Все, что они говорили в пользу и защиту деревни и что так горячо проповедовали, ей казалось только свойствами их молодости, — и еще неизвестно было, что из них выйдет впоследствии.
Деревне казалось еще, что уж если они так горячатся и если, кроме них, в городах есть еще такие же, постарше этих, набольшие, то, может быть, действительно все они, вроде добровольных ходоков, когда-нибудь и добьются для «черного народа» какого-нибудь облегчения, которое кто-то даст народу. Сам же народ что-либо делать для себя не собирался.
Представители будущей интеллигенции от крестьянского класса — Кирилл и Вукол — ясно почувствовали, что, несмотря на кровную связь с ними и личные симпатии к ним, как к людям близким, деревня и не думает о каком-либо «бунте» или вооруженном восстании.
Инстинктивно она глубже и серьезнее их относилась к будущей революции, зная, что в случае неуспеха будет расплачиваться народная многомиллионная масса и что поэтому не так-то уж легко ей сдвинуться с места. Тем не менее новые, непривычные мысли невольно застревали в мозгу, западали в душу. Кирилл и Вукол были увлечены даже тем поверхностным, но несомненным успехом, который улыбнулся их выступлениям перед родной деревней, под открытым небом, без вмешательства полицейских властей и цензуры.

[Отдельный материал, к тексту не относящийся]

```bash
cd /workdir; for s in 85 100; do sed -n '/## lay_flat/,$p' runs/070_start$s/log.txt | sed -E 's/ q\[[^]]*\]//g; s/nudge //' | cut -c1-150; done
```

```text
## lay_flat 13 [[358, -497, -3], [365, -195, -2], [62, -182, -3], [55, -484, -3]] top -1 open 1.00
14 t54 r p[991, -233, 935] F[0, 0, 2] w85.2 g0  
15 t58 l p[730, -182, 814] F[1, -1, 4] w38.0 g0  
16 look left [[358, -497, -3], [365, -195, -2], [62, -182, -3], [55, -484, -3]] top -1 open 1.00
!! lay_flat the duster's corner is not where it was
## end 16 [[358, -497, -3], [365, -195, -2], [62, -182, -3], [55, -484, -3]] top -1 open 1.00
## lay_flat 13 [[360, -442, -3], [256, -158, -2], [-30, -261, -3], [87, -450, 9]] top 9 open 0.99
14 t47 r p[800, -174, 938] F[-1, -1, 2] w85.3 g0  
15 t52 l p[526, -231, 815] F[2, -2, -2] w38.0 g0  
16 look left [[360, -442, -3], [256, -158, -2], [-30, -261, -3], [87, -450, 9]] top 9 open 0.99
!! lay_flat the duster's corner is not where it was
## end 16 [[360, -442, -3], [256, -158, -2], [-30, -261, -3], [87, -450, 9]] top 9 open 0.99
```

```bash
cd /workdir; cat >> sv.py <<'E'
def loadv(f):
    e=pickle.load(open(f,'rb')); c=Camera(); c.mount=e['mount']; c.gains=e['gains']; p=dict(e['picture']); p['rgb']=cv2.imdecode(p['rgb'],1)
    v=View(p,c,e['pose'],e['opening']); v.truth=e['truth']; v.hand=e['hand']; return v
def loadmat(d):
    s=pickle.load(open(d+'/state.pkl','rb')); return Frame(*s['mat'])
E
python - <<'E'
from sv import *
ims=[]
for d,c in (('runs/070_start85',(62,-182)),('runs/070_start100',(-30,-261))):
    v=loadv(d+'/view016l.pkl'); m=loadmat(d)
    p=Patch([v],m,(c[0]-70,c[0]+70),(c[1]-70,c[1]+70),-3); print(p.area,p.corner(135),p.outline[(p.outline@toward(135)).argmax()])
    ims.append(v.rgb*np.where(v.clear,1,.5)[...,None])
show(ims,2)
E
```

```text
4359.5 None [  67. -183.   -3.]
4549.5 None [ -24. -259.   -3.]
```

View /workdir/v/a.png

Расставаясь в конце лета, давно уже сошедшись на «ты», Кирилл и Вукол условились установить между собой деловые сношения: Кирилл обещал присылать этой же зимой Вуколу из Петербурга с надежными попутчиками подпольную литературу для снабжения ею деревень знакомого им приволжского района, пользуясь теми связями, которые они предполагали установить.
VIПрошел еще год.
В городе стало неспокойно: почти каждый день во все поволжские города прибывали целые партии рабочей и учащейся молодежи, высланной из столиц, где происходили волнения в университетах и даже уличные демонстрации по поводу репрессий правительства. Кирилл был выслан сюда же. Не до пропаганды среди крестьян стало ему и Вуколу. Посланная с «попутчиком» литература не попала в руки Буслаева, провалилась. В местных учебных заведениях, в том числе и в институте, свирепствовали репрессии.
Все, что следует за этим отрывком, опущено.